CMB Power Spectrum Explorer

Interactive comparison of RFT vs ΛCDM predictions against Planck 2018 observations

What the CMB tells us

The cosmic microwave background (CMB) power spectrum encodes precise information about the universe's composition, geometry, and early evolution. The angular power spectrum \(C_\ell\) represents temperature and polarization fluctuations as a function of multipole moment \(\ell\), with peaks and valleys that reveal fundamental cosmological parameters. Here we compare RFT's scalaron-driven background evolution against the Planck 2018 measurements.

RFT Parameters

Baryon density parameter
Cold dark matter density
Scalar spectral index
Optical depth to reionization
Amplitude of scalar fluctuations
Non-minimal scalaron coupling
χ² = --

Inputs from RFT background

The CMB spectrum calculation uses the modified Hubble parameter \(H(z)\) and scalaron field evolution from RFT's background cosmology. The key modification comes from the running gravitational coupling \(G_{\text{eff}}(z) = G/(1 + 2\alpha\phi^2/M_P^2)\) which affects the growth of perturbations and the acoustic oscillation pattern in the early universe.

Current parameter values:
  • H₀ = 67.4 km/s/Mpc
  • Ω_m = 0.315
  • Age = 13.8 Gyr
  • Sound horizon = 147 Mpc

Goodness-of-fit vs Planck

The χ² value automatically updates as you adjust parameters, showing how well RFT predictions match Planck 2018 observations.
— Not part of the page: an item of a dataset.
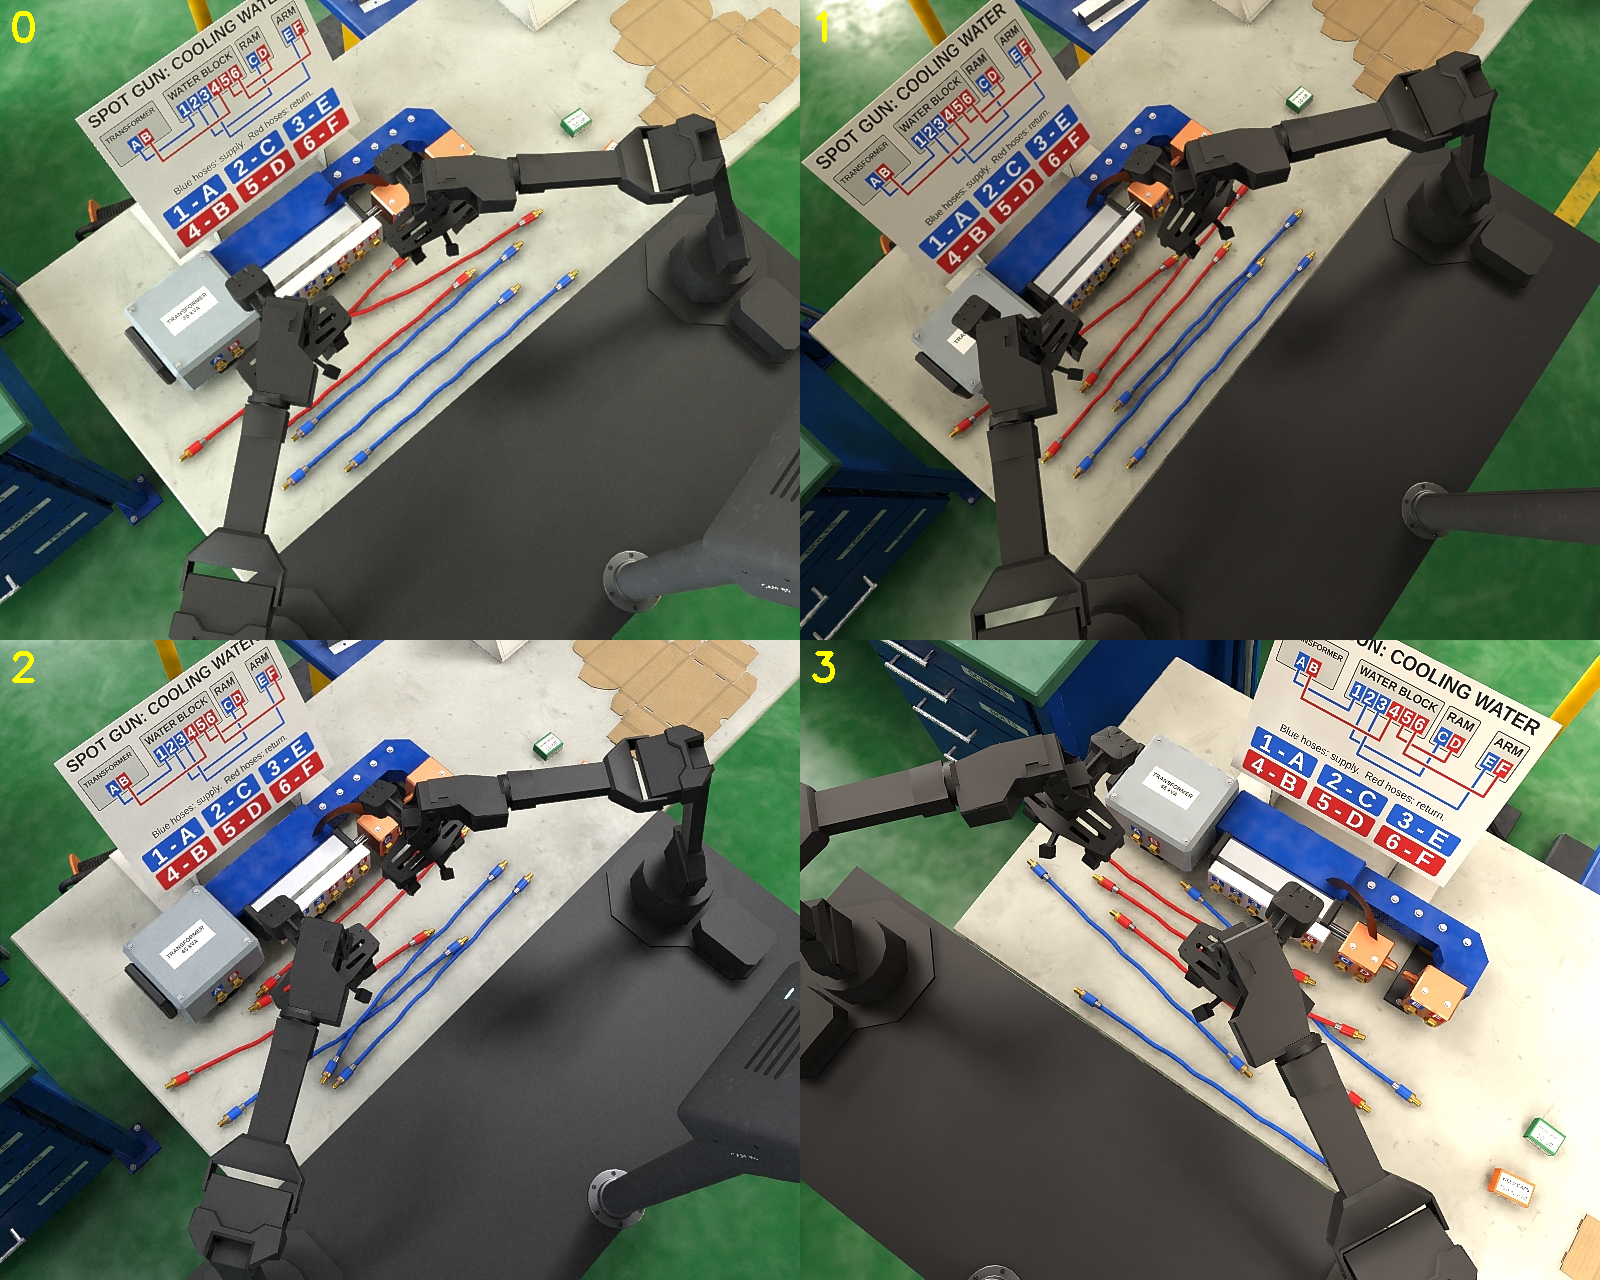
Values χ²/ν ≲ 1.2 indicate excellent agreement, while χ²/ν > 2 suggests significant tension with observations.

What to tweak

Try adjusting the α (RFT coupling) parameter to see how the non-minimal scalaron coupling affects the CMB spectrum. Larger values of |α| modify the effective gravitational strength during recombination, shifting peak positions and heights. The other parameters follow standard ΛCDM interpretations but with RFT's modified background evolution.

Advanced: Parameter values can also be imported from the Λ derivation widget using browser localStorage.

How the Boltzmann code was modified for scalaron mass running

The CMB spectrum calculation incorporates RFT modifications through several key changes to the standard Boltzmann equation solver:

1. Modified Background Evolution

The Hubble parameter includes scalaron energy density:

\[ H^2(z) = H_0^2 \left[ \Omega_m (1+z)^3 + \Omega_r (1+z)^4 + \Omega_\Lambda + \Omega_\phi(z) \right] \]

2. Running Gravitational Coupling

The effective Newton's constant evolves with the scalaron field:

\[ G_{\text{eff}}(z) = \frac{G}{1 + 2\alpha\langle\phi^2\rangle(z)/M_P^2} \]

3. Modified Sound Speed

The photon-baryon sound speed is affected by the varying gravitational strength:

\[ c_s^2(z) = \frac{1}{3(1 + R_b(z))} \quad \text{where} \quad R_b(z) = \frac{3\rho_b}{4\rho_\gamma} \]

These modifications are implemented as hooks in the Boltzmann solver, preserving the standard ΛCDM limit when α → 0 while capturing RFT's unique signatures in the acoustic oscillation pattern.